Live readings at This House of Books
We’ve all coped with staying at home and socially distancing in our own time and in our own ways. Last summer, I had a bit of a freakout: I was tired of tucking myself away (I’m usually happy to do so), and I badly wanted to be at a literary event again, listening to a poet fiercely read her work, or closing my eyes and slipping into the pages of some novelist’s fanciful world.
I think my friends at my hometown independent bookstore, This House of Books in Billings, have felt the same way. And I’m honored indeed to be taking part in their first live event since 2020. It’s happening at 1:30 p.m. and 6 p.m. on Saturday, June 19.
These will be limited-seating, masked, socially distanced affairs. Priority is being given to people who pre-buy a copy of the book (if you want it signed, please let them know in the comment field; I’ll be happy to oblige). If you’re in the Billings area or within driving distance and wish to attend, please contact the store.
This is going to be fun.
So … about the book
Here’s the book-flap description:
Max Wendt has a family … but it's sliding sideways, and he has been complicit in its faltering. His wife and his daughter have pulled away from him amid his frequent absences, leaving him to bridge the distance between what he remembers and the way things are now.
Max Wendt has a job … but it carries him away from home most of the time, and its dynamics are quickly changing. There's a surprising new hire on his pipeline crew, strife among coworkers, and a boss whose proclivities put everything in peril.
Max Wendt has a friend … but this odd man Max meets during his travels perplexes him, prods him, pushes him, and annoys him. He sees something in Max that Max can't see in himself, and he's holding tight to his own pain.
Max Wendt has a problem … More than one, in fact, and those problems are flying at him with increasing velocity. Can someone who has spent his life going with the flow arrest his own destructive inertia, rebuild his relationships, and find a better way?
And here are some endorsements from writers I esteem:
“An absorbing blue-collar meditation on marriage and meaning at midlife. A coming-of-age story, but that age just happens to be 55. We’ve all been there, or soon will be.”—Jamie Ford, New York Times bestselling author of Hotel on the Corner of Bitter and Sweet
“It’s a generous, bighearted look at relationships—romantic and otherwise—laced with sly humor and keen insights, and one hell of a payoff at the end. Lancaster’s best yet.”—Gwen Florio, author of Best Laid Plans and the upcoming The Truth of it All
“Craig Lancaster’s latest novel, And It Will Be a Beautiful Life, is full of just that: life. Its tangles and complications, its ruts and wrecks, its lights and losses—and yes, its beauties.”—Joe Wilkins, author of Fall Back Down When I Die and When We Were Birds
“Among Craig Lancaster’s gifts, I’ve come to appreciate most his ability to take the mundane and elevate it to the level of art; how he can spin quotidian threads into such colorful, surprising patterns; and, in the case of And It Will Be a Beautiful Life, how he can chase a pig through an ordinary life and find, along the way, such extraordinary seams of beauty, friendship, love, regret, tragedy, and triumph.
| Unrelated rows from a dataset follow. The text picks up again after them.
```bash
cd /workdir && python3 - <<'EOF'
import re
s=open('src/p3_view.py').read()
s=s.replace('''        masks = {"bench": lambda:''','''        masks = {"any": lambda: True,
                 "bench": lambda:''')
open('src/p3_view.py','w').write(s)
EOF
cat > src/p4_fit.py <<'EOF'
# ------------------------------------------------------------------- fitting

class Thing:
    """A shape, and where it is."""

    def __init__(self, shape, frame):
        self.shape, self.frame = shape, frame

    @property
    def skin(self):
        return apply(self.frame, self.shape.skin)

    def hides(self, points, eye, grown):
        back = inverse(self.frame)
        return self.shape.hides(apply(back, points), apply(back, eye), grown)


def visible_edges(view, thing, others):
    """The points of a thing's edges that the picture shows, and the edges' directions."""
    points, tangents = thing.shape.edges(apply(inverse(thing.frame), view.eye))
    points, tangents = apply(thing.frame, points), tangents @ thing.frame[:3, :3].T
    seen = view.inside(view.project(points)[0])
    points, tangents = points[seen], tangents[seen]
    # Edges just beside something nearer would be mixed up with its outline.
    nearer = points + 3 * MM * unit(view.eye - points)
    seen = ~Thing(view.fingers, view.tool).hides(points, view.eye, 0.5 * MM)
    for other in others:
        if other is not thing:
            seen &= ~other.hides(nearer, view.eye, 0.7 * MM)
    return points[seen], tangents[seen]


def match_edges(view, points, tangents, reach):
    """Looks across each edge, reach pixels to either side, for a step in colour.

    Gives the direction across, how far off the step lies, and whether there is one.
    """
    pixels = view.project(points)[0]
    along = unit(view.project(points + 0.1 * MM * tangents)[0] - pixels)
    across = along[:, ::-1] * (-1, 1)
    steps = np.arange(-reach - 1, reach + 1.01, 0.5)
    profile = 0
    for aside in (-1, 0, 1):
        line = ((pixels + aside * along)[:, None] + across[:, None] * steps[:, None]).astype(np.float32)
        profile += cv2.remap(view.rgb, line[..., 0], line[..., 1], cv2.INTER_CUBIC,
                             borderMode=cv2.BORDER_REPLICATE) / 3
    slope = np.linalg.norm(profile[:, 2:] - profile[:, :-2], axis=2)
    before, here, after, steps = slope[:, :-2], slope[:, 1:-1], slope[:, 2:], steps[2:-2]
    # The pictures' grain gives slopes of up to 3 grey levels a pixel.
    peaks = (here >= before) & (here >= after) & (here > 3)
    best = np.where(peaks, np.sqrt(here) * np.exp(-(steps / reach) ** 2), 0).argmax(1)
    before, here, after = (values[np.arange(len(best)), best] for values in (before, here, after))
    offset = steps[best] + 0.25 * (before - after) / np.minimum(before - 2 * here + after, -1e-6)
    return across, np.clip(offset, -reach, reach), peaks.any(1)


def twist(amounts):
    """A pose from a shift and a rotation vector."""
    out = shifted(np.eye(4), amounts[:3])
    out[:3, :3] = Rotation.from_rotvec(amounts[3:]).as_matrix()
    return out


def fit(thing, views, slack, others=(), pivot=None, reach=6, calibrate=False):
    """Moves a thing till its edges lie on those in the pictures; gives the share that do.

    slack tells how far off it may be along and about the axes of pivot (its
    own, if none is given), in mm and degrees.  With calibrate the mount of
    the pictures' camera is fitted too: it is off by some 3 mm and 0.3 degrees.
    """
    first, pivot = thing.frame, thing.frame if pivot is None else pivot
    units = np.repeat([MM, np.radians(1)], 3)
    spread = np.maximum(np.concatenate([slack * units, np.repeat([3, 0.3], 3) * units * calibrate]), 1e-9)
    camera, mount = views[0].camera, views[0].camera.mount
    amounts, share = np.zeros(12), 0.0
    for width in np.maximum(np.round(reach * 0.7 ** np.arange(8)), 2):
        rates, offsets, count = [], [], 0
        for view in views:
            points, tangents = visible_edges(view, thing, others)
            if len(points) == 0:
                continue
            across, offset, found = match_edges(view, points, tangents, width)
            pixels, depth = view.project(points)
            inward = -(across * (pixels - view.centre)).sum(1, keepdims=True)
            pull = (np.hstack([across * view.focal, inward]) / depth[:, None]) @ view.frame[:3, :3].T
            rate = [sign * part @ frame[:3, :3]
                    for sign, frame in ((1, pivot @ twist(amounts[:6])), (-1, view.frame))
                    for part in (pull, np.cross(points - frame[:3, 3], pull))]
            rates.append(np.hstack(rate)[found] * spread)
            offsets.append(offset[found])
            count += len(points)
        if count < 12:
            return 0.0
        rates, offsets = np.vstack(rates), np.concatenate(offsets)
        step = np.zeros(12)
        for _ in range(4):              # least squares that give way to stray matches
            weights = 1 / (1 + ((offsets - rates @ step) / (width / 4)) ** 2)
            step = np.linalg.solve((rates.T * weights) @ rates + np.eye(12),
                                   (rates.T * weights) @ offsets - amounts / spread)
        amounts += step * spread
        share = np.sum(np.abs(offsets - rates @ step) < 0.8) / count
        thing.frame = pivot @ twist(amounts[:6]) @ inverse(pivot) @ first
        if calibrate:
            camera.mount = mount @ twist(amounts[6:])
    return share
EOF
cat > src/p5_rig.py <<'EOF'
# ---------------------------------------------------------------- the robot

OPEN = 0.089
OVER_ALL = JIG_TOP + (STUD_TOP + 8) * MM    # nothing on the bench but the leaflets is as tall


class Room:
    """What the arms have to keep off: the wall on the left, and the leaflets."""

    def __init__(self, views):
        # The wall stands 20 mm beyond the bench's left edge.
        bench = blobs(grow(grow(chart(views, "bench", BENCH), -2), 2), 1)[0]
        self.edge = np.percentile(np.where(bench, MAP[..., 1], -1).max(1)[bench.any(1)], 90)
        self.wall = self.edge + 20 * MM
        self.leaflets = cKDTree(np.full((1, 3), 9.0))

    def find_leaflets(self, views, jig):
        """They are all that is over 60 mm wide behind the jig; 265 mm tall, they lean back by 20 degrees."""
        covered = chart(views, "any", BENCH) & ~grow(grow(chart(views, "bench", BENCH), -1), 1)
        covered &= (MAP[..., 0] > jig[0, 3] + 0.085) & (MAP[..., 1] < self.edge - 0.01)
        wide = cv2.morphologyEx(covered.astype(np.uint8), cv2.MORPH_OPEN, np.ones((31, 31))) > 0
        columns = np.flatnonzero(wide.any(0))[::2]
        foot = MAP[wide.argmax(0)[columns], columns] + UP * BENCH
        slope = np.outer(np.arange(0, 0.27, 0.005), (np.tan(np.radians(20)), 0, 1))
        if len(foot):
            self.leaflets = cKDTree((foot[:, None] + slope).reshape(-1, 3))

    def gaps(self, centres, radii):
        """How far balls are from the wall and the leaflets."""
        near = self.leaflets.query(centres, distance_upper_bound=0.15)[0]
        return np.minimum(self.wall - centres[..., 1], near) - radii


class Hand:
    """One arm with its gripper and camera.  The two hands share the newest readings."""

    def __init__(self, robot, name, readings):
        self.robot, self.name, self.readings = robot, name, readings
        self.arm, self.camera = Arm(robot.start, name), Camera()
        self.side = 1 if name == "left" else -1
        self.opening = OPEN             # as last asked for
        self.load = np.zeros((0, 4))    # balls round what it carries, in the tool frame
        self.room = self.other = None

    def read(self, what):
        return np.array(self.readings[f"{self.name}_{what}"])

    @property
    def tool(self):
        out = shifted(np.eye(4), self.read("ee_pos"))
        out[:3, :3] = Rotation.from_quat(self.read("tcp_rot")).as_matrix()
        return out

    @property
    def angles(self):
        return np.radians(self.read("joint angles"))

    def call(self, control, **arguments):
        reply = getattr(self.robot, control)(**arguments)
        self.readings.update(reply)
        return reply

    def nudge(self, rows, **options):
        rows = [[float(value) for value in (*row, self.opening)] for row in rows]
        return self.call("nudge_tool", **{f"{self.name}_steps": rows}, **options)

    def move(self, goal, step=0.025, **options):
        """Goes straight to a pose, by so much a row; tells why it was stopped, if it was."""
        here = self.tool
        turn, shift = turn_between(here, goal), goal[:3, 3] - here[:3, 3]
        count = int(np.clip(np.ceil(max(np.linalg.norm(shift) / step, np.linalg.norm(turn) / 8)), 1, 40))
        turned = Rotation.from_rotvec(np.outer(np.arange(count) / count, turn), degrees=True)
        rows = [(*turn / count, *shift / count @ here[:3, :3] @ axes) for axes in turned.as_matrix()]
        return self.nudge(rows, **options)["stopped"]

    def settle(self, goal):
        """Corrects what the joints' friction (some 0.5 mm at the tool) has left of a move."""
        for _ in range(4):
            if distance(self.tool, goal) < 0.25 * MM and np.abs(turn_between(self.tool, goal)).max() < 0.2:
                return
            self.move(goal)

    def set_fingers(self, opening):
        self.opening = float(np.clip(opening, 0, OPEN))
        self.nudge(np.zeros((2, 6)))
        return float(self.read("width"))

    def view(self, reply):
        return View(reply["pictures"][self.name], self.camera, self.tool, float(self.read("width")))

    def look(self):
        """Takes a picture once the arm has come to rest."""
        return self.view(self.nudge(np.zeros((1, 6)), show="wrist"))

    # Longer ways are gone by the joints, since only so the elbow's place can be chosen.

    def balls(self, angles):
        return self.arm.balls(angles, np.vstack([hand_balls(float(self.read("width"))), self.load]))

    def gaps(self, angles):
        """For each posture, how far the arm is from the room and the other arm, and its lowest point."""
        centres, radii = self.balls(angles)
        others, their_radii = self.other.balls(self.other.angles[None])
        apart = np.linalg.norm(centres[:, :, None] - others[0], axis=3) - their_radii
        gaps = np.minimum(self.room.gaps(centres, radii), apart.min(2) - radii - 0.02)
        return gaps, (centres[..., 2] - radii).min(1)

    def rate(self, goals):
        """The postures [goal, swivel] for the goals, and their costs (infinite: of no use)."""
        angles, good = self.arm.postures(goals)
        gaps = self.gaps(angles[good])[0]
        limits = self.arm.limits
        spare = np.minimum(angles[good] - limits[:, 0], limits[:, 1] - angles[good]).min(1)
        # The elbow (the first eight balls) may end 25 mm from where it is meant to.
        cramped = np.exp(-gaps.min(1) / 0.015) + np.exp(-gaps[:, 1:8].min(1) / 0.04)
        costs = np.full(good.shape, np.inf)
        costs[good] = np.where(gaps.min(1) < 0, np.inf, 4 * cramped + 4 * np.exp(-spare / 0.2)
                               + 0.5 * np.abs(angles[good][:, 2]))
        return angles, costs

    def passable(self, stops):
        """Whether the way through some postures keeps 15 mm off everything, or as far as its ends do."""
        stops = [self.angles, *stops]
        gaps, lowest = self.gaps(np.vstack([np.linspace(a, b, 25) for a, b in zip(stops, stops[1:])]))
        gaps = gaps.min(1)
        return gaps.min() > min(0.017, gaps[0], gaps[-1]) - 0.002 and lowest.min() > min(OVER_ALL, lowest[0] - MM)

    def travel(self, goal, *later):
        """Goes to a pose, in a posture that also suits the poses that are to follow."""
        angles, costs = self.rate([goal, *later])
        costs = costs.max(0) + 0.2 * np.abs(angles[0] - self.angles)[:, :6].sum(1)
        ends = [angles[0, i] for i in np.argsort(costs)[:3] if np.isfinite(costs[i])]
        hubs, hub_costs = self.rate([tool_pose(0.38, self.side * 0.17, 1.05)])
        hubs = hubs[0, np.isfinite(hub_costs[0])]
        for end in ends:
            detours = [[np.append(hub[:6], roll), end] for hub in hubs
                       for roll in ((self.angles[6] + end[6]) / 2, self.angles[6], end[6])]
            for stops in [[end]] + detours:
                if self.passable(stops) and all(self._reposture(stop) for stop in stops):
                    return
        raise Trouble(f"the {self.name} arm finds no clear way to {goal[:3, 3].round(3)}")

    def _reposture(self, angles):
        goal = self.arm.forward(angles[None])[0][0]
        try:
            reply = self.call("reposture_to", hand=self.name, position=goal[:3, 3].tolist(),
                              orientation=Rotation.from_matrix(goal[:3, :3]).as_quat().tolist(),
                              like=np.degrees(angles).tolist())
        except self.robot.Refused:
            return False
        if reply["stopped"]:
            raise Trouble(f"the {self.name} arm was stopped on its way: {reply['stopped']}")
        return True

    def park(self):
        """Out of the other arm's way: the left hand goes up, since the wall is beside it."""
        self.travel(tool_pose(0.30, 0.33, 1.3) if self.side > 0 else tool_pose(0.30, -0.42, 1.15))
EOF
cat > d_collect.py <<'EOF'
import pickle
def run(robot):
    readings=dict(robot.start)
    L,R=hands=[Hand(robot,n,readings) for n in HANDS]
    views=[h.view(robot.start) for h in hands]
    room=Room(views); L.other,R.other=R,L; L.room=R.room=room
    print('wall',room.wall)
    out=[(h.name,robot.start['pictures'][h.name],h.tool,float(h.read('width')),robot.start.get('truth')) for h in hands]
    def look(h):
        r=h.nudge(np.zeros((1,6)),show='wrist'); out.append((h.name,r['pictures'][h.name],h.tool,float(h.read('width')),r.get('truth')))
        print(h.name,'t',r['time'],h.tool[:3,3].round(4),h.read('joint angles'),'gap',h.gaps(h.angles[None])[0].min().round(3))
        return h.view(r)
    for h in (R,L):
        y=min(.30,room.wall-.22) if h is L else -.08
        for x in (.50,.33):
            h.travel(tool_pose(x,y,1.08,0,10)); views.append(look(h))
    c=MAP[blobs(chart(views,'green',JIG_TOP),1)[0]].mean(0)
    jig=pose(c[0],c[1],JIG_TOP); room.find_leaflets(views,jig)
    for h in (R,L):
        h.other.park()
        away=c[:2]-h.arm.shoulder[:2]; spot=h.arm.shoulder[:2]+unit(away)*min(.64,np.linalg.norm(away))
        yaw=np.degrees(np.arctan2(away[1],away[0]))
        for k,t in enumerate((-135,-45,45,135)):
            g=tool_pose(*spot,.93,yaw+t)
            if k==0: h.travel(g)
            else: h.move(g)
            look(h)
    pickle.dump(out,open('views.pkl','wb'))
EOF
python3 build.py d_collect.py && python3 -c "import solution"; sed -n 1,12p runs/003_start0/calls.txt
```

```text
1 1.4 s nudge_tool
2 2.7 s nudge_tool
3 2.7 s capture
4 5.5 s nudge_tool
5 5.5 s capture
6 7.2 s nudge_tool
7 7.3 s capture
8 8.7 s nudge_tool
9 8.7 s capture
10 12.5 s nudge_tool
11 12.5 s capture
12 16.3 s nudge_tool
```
You’ve really got to read this book.”—Allen Morris Jones, author of Sweeney on the Rocks and A Bloom of Bones
“The adventures of Max Wendt, criss-crossing the country and his life, goaded on by a strange new friend, are heartbreaking, funny, well-written, and entirely human.”—Jamie Harrison, author of The Center of Everything and The Widow Nash
“Lancaster’s great achievement is to pull us into Max’s world and make us his ally, even when we want to take him by the shoulders and shake some sense into him. The key is in the title’s verb. Life, indeed, will be beautiful, but Max understands that only when he sees it in the lives of other people around him.”—Larry Baker, author of A Good Man
I’m grateful.
If you’re interested in some background on Max, consider checking out an earlier post here, The Pig Life, in the Dark. I’m not Max, and his life is not mine, but I know the dude.